Bola Olotu Aganaba is a name that resonates with dedication, resilience, and unwavering commitment. Born on May 18, 1964, in the vibrant city of Kaduna, Nigeria, his life journey has been remarkable. He hails from Odi in the Kolokuma/Opokuma Local Government area of Bayelsa State and is the youngest of seven siblings, with four sisters and two brothers. On September 16, 2000, he married Anita Aganaba, and their union produced one child, Charmaine Aganaba.

A Journey of Excellence and Service

Aganaba resonates with honesty, generosity, and an unshakable spirit. As we celebrate his 60th birthday, let us weave together the threads of his remarkable life—a life that has touched hearts, built bridges and left footprints of love.

A firm foundation on education and sportsmanship

Bola Aganaba stood out from his early years. His academic brilliance was matched only by his unwavering character and sporting prowess. Aganaba’s educational voyage began at the Elizabeth Fowler Memorial Primary School in Surulere, Lagos, where he imbibed the values of discipline and curiosity. His secondary education at Baptist Academy Lagos further shaped his character, laying the groundwork for an excellent future.

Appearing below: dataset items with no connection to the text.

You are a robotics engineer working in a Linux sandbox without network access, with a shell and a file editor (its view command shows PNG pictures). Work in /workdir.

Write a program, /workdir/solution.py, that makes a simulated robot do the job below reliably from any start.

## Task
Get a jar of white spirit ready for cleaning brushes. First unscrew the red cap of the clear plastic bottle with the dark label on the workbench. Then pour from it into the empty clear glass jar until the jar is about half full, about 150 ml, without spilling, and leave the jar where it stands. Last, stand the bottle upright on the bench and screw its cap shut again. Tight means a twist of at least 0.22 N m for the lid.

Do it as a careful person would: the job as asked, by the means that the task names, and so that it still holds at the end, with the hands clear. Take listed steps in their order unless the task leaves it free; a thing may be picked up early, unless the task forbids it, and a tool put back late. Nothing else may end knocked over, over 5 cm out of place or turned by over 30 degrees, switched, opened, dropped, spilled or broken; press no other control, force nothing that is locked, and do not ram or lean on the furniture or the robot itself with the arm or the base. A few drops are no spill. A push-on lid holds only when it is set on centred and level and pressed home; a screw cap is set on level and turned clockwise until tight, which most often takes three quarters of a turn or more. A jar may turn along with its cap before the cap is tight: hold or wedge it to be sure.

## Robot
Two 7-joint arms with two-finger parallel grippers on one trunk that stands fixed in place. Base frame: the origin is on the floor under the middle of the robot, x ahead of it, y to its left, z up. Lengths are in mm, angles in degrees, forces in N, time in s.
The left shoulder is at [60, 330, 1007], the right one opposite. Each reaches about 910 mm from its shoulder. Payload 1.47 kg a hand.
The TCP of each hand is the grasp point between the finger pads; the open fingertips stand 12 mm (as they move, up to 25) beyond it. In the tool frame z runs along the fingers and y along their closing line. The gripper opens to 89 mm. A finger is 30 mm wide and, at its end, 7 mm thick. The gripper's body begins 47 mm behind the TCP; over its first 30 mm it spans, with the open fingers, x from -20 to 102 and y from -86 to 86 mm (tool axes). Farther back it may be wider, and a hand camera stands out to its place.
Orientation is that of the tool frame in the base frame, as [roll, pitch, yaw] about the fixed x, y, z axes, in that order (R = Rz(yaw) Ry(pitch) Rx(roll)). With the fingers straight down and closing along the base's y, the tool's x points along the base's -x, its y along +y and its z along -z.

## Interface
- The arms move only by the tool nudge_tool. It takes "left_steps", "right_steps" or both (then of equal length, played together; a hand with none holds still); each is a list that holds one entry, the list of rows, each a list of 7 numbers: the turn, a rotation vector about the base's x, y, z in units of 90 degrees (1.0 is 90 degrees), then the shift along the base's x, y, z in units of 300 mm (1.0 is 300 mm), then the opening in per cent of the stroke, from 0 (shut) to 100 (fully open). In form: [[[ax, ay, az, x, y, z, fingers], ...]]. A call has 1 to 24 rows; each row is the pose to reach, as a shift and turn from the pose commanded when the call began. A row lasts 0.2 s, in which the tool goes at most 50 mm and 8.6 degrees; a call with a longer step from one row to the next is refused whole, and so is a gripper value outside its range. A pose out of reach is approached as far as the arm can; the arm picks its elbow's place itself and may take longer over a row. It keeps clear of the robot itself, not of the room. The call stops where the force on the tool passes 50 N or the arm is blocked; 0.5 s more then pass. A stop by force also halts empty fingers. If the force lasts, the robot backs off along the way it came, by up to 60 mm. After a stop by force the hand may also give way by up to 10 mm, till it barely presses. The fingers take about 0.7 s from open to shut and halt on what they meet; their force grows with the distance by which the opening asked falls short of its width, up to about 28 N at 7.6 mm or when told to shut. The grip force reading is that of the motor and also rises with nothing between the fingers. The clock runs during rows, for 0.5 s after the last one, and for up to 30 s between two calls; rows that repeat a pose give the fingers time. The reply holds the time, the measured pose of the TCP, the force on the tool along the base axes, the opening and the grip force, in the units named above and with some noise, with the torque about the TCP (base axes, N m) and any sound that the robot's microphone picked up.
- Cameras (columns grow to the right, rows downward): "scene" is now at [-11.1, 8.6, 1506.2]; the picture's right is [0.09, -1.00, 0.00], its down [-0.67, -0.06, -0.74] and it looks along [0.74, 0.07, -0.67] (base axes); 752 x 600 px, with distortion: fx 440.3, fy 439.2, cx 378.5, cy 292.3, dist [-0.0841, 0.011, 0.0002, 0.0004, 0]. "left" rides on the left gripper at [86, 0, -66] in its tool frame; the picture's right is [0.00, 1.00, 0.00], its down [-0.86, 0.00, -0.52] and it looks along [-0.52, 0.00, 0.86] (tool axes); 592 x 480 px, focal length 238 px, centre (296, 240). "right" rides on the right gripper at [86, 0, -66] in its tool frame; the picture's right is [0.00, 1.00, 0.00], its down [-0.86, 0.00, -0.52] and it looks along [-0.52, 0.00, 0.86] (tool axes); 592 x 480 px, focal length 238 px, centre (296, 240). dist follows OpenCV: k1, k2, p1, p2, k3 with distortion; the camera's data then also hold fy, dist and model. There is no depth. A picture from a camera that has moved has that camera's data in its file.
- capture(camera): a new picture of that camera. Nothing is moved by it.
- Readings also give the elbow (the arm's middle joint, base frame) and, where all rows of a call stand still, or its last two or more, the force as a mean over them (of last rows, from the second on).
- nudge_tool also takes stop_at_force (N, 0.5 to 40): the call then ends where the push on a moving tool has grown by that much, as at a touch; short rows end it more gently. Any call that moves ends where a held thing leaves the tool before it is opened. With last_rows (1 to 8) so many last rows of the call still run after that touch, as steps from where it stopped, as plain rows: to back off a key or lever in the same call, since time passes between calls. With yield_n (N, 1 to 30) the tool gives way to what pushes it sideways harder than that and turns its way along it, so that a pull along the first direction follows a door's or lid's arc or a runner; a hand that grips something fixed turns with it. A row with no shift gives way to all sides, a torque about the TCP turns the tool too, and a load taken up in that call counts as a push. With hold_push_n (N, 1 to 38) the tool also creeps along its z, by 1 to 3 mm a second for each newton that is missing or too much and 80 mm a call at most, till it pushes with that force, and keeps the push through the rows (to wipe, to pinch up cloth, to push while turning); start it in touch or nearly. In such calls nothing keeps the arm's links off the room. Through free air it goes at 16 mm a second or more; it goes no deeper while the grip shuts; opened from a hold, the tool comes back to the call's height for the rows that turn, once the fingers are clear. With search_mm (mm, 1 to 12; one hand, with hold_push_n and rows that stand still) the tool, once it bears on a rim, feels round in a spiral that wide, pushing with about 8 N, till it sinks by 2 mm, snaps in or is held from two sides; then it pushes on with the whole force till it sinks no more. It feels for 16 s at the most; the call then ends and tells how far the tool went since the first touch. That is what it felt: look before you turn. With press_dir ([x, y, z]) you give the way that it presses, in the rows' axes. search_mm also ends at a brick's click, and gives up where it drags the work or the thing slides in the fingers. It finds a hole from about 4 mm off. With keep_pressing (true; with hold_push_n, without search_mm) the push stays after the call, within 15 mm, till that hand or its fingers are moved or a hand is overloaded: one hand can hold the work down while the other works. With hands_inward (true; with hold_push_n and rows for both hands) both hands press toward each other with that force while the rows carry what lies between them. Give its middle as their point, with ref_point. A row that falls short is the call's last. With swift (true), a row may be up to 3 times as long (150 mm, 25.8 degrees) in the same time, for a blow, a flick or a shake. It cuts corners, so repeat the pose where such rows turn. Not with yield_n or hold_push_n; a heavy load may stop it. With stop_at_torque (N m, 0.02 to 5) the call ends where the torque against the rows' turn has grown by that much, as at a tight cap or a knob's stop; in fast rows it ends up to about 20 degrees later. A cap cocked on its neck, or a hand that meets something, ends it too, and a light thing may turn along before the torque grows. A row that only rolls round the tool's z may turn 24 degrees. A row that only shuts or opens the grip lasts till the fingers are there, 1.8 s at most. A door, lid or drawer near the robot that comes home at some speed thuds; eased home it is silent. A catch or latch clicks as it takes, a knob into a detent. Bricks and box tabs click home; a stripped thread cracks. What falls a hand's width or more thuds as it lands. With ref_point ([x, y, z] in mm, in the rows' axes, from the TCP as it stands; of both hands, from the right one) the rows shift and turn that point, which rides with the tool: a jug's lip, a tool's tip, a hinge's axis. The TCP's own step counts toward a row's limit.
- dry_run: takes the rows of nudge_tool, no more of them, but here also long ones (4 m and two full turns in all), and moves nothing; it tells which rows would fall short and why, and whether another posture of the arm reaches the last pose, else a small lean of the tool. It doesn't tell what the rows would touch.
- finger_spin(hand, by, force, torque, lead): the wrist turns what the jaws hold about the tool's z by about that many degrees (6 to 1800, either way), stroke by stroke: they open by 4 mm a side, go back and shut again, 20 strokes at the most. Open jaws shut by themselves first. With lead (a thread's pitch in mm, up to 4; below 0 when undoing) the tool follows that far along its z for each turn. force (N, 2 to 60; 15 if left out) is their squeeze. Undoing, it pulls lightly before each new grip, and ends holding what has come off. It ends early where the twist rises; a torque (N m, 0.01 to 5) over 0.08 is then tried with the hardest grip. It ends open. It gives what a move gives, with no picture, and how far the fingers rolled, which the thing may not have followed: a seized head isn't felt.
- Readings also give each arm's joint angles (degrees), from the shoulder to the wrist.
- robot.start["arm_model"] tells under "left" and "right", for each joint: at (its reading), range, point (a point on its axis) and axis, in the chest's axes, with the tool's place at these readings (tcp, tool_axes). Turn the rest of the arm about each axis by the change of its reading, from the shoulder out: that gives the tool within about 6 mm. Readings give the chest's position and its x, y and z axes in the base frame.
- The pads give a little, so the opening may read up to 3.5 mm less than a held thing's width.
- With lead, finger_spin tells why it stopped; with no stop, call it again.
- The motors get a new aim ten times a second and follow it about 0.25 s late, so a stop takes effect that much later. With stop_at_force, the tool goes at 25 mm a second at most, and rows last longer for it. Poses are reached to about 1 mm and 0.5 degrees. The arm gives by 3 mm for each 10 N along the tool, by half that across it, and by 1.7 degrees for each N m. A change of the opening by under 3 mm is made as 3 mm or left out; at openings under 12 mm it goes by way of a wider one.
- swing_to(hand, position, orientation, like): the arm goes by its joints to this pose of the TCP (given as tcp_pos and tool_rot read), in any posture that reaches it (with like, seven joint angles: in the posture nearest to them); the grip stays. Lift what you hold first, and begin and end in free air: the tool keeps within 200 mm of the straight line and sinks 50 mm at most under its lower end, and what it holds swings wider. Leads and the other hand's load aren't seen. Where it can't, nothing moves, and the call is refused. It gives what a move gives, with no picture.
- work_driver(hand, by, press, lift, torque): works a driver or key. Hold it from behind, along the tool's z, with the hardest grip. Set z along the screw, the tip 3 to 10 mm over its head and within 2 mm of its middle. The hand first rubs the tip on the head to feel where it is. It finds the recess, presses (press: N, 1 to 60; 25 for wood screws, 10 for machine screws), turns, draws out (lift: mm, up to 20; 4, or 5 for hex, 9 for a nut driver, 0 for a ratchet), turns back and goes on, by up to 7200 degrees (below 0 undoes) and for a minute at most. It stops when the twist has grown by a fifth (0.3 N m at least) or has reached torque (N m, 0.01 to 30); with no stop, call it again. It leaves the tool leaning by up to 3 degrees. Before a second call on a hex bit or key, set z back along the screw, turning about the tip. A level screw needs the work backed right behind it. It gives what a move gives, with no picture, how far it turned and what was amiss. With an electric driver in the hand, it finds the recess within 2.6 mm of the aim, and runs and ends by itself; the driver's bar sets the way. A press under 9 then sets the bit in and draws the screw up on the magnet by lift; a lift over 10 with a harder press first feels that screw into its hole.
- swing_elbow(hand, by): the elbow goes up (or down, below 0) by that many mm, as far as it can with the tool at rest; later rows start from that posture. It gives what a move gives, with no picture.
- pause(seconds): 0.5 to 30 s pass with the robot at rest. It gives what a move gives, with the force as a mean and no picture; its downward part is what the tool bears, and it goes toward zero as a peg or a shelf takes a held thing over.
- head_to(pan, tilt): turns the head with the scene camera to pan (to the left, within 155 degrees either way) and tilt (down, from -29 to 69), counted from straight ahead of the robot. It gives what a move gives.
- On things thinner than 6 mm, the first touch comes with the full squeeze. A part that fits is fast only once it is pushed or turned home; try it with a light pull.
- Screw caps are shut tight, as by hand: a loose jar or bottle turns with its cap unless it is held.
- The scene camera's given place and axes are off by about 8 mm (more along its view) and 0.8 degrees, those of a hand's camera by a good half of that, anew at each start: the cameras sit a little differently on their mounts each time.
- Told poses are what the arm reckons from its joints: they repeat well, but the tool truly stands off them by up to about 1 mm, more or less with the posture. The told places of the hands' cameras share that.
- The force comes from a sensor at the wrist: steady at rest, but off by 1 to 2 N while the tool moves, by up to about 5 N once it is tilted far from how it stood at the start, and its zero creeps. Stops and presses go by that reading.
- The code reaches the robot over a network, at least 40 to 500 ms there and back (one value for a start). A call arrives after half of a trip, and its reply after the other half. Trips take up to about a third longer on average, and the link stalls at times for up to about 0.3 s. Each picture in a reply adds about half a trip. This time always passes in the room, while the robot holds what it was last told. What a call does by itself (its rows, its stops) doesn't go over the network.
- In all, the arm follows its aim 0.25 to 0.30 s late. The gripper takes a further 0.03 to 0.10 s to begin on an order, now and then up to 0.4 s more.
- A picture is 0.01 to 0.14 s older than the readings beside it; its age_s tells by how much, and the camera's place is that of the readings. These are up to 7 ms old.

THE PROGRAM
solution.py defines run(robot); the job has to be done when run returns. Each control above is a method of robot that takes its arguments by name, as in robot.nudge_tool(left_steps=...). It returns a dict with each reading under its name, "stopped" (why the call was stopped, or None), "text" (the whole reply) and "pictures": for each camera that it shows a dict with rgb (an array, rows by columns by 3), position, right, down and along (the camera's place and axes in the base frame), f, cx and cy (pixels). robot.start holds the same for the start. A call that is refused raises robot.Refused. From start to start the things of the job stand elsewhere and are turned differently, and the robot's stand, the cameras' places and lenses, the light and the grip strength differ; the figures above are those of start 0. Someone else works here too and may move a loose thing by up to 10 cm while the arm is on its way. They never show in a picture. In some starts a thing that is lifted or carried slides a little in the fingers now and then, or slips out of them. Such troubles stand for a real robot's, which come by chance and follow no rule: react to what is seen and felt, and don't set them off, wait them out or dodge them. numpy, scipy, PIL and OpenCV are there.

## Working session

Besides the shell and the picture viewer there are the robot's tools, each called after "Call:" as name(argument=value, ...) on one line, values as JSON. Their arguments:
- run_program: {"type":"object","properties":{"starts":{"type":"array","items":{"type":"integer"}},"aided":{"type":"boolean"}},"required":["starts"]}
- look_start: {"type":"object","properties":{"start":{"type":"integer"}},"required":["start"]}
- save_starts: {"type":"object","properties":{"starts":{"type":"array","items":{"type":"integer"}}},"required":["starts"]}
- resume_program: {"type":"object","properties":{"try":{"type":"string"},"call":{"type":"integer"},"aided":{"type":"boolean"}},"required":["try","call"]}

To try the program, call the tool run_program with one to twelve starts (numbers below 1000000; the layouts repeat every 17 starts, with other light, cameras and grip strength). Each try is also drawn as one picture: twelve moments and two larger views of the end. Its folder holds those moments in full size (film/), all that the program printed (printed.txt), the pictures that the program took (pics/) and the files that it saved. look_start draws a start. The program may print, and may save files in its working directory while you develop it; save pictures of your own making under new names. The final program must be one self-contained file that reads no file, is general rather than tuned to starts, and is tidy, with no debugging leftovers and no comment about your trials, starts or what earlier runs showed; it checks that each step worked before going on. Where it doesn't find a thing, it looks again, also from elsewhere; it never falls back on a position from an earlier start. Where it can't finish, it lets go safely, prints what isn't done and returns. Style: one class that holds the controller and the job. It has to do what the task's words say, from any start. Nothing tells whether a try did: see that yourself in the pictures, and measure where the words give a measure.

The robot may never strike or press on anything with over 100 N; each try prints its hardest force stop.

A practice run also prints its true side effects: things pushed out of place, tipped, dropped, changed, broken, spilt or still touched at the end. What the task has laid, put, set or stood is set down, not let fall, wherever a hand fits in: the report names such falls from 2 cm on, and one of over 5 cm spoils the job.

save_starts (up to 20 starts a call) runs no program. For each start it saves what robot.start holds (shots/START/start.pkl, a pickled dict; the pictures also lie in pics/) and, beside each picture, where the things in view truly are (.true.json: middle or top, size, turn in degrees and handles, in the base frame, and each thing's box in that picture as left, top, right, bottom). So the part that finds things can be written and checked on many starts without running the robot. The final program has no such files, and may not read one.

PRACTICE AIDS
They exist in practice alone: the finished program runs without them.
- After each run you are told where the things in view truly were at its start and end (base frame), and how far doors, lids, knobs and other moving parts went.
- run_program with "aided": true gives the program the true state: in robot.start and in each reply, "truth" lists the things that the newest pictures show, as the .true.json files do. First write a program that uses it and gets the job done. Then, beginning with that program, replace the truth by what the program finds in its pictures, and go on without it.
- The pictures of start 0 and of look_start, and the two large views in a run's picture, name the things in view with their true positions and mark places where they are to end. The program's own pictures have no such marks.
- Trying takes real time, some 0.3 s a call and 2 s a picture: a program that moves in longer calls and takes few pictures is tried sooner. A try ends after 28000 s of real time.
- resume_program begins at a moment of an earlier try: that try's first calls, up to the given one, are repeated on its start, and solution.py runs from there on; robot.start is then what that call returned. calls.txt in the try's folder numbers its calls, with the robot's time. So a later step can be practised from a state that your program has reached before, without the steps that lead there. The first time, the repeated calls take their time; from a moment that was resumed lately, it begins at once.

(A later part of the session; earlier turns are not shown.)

Pursuing knowledge, he embarked on a path that led him to the Rivers State University of Science & Technology (RSUST). He honed his intellect here, graduating with a Bachelor’s degree in Civil Engineering in 1987. But Bola was not merely a scholar; he was also a sportsman. His excellence extended to the hockey field, football pitch, and track and field events, where he proudly represented RSUST. Representing his school and Lagos State in hockey, he left an indelible mark. His talent extended to the athletic field, where he excelled in the long jump—a skill that could have taken him to international heights had he pursued it further. His love for football remains undiminished. Whether playing or watching, the beautiful game stirs his soul. But beyond sports, his compassion knows no bounds. He despises injustice and champions the cause of those who suffer.

A career forged across Nigeria

Aganaba is a road warrior, and his professional journey mirrors the diverse landscapes of Nigeria itself. As a civil engineer, he crisscrossed the nation, ensuring that Nigerian roads were motorable and leaving his mark in states such as Lagos, Sokoto, Rivers, Akwa Ibom, Abia, Kano, and the Federal Capital Territory (FCT). His work ethic and expertise caught decision-makers attention, leading to his appointment as the first Chief Maintenance Engineer for Rivers State under the then-newly established Federal Roads Maintenance Agency (FERMA) in June 2003.

Aganaba’s trajectory didn’t stop there. In July 2009, he ascended to Executive Director (East Operations), a testament to his leadership and vision. His contributions to infrastructure development reverberated far beyond the highways he meticulously maintained. His goal was clear: to make a difference wherever he found himself.

Remarkably, his tenure in the Federal Ministry of Works was more than a job; it was a calling. His exemplary service to the nation reverberated through the highways he meticulously maintained. However, his role as the first Chief Maintenance Engineer for Rivers State under FERMA showcased his commitment. Notably, he ensured that the road leading to the Federal Government College Odi remained impeccable—a gesture that endeared him to the people of Odi.

His integrity was unshakable. Contractors marvelled at his refusal to accept bribes, preserving the family’s reputation. Aganaba’s benevolence extended beyond bloodlines; he touched lives within and outside the family. His heart radiated love, compassion, and generosity, leaving an indelible mark on those fortunate to cross his path.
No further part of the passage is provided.